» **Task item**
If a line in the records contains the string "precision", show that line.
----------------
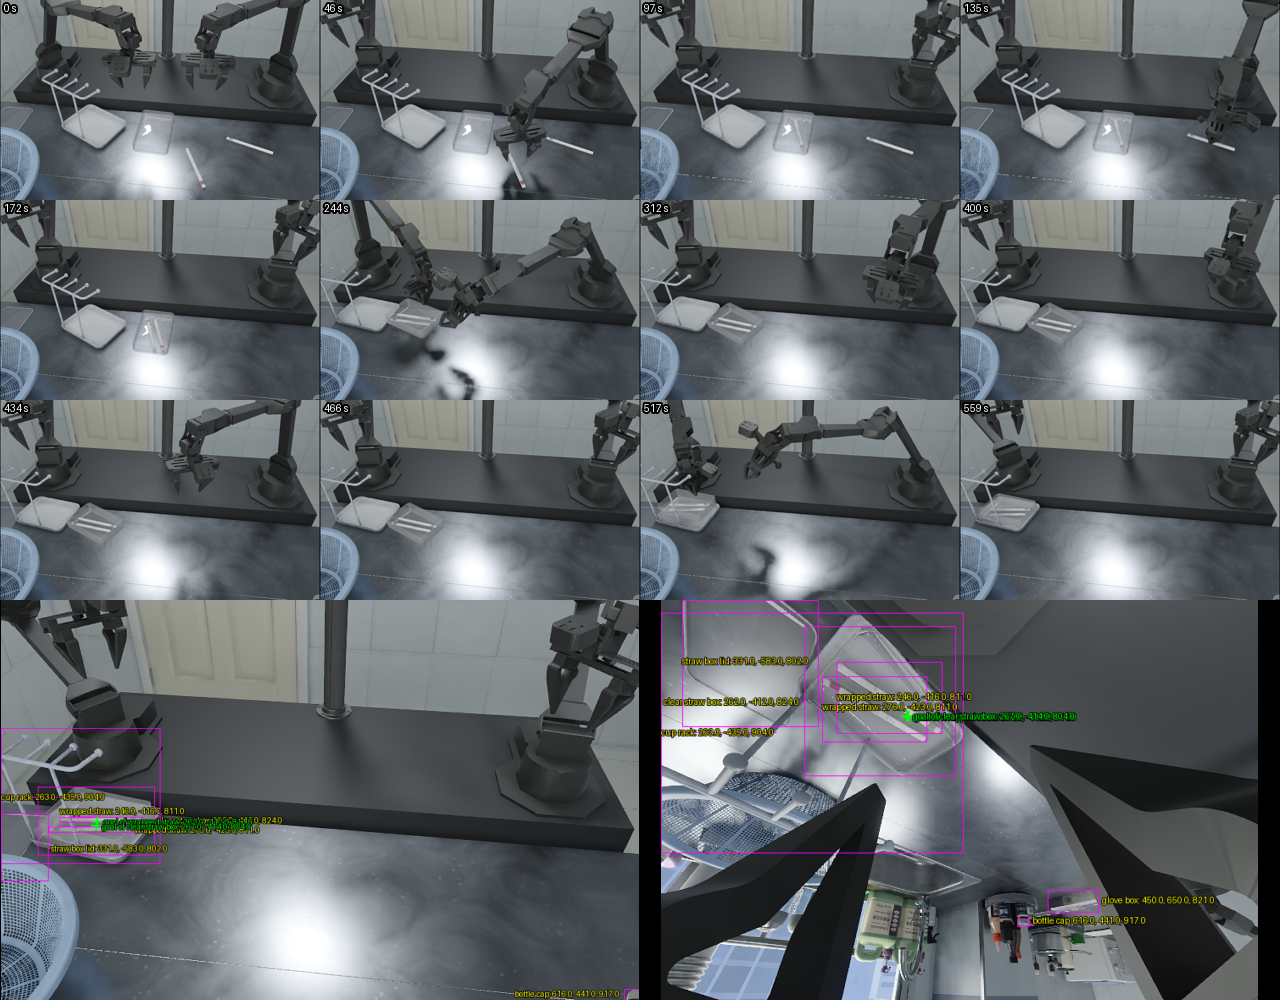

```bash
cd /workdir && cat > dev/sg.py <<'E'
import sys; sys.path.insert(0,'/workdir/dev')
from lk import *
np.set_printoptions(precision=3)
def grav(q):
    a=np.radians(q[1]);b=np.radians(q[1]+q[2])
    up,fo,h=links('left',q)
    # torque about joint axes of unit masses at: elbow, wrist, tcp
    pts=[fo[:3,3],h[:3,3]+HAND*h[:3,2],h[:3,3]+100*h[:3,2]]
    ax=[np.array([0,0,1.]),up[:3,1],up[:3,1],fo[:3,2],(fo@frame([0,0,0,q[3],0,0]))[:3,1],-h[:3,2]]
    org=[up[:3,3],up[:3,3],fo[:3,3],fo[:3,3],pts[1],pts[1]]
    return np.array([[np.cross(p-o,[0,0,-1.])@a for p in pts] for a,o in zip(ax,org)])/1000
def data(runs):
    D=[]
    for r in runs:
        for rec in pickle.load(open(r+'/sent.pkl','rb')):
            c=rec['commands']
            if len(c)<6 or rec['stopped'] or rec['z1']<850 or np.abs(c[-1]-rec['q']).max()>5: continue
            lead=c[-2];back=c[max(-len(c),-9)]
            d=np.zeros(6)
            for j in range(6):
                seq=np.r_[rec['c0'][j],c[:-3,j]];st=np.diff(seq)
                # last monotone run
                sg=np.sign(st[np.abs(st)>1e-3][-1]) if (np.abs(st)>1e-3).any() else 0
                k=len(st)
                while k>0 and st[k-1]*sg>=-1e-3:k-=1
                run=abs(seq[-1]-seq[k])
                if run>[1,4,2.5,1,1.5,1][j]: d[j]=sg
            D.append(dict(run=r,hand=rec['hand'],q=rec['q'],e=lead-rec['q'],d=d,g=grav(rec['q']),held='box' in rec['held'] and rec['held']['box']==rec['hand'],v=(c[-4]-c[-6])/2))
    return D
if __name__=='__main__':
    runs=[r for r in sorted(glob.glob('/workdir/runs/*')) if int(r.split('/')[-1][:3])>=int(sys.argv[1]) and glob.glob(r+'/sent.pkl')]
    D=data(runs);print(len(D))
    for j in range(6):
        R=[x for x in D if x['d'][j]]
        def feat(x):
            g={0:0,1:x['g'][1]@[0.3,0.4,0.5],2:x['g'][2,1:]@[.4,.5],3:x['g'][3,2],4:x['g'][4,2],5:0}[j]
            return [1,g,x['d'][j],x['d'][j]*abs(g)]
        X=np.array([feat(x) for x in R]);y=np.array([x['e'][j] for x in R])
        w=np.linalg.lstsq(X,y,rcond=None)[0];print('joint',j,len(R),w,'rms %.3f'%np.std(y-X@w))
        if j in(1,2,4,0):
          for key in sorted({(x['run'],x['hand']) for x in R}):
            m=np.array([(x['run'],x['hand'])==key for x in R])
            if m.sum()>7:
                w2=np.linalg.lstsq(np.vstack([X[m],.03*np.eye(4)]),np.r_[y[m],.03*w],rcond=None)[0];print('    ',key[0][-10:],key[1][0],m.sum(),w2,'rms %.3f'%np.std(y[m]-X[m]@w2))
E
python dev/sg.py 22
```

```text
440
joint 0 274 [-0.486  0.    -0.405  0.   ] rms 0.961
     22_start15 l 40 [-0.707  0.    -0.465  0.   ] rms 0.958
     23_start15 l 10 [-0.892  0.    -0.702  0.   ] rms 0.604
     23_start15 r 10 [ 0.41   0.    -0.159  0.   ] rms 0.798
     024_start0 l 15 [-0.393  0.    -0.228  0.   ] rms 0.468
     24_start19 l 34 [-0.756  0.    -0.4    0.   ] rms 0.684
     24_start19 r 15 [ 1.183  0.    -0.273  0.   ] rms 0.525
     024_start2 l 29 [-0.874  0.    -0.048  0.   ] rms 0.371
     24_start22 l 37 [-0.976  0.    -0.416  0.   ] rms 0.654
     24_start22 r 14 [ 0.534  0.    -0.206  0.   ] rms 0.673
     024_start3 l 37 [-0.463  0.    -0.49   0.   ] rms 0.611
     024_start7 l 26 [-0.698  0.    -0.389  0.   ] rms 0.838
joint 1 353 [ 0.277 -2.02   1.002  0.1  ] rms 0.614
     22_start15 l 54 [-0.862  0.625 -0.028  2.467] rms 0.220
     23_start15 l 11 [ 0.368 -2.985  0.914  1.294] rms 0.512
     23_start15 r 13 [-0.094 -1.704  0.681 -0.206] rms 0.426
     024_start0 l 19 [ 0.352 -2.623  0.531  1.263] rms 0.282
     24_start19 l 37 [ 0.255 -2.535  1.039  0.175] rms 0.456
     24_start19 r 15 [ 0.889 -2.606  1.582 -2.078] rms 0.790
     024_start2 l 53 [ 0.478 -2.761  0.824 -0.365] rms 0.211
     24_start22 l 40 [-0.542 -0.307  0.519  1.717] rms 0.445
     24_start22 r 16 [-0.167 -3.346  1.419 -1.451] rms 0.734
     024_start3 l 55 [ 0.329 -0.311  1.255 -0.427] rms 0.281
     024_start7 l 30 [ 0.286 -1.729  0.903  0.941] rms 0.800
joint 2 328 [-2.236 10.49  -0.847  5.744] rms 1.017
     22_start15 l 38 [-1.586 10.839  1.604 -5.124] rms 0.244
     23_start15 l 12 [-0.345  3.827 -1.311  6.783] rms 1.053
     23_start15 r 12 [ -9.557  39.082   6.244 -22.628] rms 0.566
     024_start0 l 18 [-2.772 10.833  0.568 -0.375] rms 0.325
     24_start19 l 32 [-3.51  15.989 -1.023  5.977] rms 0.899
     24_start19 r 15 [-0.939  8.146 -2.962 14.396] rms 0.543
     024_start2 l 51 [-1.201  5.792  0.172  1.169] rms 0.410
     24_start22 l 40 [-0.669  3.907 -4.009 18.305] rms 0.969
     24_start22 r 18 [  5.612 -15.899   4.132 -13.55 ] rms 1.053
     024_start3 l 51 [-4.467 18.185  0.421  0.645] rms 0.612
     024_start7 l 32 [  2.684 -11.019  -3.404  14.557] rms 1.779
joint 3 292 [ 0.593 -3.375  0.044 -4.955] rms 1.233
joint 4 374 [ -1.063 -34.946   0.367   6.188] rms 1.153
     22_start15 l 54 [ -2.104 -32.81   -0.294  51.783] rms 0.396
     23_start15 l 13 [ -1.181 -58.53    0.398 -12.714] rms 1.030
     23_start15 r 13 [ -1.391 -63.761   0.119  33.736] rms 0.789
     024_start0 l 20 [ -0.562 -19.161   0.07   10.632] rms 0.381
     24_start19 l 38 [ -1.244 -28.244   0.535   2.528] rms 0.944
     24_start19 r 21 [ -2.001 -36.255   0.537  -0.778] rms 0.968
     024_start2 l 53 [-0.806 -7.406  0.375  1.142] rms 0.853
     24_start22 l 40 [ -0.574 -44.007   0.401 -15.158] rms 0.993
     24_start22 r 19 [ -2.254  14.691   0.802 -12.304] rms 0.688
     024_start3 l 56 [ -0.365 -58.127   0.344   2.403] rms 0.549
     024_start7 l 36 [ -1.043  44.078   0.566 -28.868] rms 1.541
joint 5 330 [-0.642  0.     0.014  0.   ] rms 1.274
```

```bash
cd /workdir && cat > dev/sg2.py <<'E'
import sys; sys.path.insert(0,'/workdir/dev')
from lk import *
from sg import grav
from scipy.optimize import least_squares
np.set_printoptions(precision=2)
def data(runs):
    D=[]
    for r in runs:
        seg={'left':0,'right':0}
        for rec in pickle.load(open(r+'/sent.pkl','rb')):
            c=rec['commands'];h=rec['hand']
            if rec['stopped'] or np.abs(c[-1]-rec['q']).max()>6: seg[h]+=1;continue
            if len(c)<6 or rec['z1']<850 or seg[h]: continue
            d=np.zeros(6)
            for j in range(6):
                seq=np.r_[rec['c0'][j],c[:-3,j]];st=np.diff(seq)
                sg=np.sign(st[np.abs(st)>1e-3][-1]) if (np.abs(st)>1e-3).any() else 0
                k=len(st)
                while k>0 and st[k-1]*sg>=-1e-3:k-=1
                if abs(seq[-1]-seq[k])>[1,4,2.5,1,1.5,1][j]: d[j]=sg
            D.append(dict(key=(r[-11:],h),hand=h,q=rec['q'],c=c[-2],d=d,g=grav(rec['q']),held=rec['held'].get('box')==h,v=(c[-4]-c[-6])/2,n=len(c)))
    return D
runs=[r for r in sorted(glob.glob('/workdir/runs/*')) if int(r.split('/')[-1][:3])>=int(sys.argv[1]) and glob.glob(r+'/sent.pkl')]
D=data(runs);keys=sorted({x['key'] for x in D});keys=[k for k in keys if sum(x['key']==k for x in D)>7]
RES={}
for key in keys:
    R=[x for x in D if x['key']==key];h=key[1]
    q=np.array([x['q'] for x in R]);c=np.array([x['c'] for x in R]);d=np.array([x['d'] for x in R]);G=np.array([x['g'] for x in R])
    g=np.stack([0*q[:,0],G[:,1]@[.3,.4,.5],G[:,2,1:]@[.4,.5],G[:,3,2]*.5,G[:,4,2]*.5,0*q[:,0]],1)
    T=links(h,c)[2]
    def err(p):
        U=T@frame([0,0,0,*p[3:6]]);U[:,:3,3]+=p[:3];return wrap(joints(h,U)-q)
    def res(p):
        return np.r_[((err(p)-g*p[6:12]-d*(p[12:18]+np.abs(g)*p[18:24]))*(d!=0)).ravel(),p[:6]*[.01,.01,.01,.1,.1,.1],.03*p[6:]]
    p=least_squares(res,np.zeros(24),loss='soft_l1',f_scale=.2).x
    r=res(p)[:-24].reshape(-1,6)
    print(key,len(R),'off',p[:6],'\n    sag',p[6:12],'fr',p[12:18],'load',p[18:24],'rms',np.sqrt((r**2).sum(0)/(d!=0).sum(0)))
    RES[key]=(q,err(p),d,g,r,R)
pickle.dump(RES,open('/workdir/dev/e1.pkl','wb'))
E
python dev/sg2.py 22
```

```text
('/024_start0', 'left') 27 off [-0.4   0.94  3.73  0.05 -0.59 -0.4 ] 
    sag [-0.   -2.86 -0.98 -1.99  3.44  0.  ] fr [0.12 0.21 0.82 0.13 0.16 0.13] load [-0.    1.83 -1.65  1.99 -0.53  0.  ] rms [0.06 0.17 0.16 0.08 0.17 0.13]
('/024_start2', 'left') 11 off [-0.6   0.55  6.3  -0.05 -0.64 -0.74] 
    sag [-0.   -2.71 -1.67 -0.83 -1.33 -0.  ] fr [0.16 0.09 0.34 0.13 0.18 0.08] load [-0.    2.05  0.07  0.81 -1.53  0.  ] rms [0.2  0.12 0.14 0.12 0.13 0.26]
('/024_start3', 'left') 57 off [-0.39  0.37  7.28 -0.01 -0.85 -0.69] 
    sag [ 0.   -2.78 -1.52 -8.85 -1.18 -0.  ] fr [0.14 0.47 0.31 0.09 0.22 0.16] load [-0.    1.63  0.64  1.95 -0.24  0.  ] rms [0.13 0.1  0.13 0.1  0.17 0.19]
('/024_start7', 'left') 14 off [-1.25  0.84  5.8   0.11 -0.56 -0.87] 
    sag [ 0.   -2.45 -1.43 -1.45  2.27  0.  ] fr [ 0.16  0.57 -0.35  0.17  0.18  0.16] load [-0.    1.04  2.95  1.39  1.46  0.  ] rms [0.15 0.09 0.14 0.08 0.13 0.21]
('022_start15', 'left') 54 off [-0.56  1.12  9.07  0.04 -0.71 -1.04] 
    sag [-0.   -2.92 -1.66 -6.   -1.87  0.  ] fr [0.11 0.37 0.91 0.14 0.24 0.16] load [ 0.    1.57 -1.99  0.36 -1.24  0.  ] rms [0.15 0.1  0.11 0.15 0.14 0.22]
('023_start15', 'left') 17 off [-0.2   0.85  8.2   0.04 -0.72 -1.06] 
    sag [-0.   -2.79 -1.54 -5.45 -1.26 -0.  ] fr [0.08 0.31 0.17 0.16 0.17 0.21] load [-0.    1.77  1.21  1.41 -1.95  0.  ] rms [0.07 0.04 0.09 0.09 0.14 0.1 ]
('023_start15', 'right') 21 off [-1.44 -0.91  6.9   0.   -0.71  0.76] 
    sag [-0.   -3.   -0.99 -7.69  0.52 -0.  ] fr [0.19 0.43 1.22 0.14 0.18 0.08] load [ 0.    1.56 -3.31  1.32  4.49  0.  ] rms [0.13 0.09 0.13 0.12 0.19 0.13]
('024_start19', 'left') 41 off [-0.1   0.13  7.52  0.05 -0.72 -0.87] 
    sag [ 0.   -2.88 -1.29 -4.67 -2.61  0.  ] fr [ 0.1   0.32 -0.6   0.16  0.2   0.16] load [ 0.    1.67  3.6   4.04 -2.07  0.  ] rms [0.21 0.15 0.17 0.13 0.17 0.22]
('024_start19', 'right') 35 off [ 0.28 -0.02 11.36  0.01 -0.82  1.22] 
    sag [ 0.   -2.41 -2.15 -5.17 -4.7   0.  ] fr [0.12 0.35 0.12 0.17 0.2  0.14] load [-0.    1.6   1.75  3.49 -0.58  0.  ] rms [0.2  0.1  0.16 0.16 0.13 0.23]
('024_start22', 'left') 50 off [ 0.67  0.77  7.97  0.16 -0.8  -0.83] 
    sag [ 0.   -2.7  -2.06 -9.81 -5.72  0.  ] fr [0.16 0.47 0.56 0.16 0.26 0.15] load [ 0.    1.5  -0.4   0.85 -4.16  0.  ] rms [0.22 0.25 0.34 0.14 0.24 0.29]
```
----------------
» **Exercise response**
np.set_printoptions(precision=3)
np.set_printoptions(precision=2)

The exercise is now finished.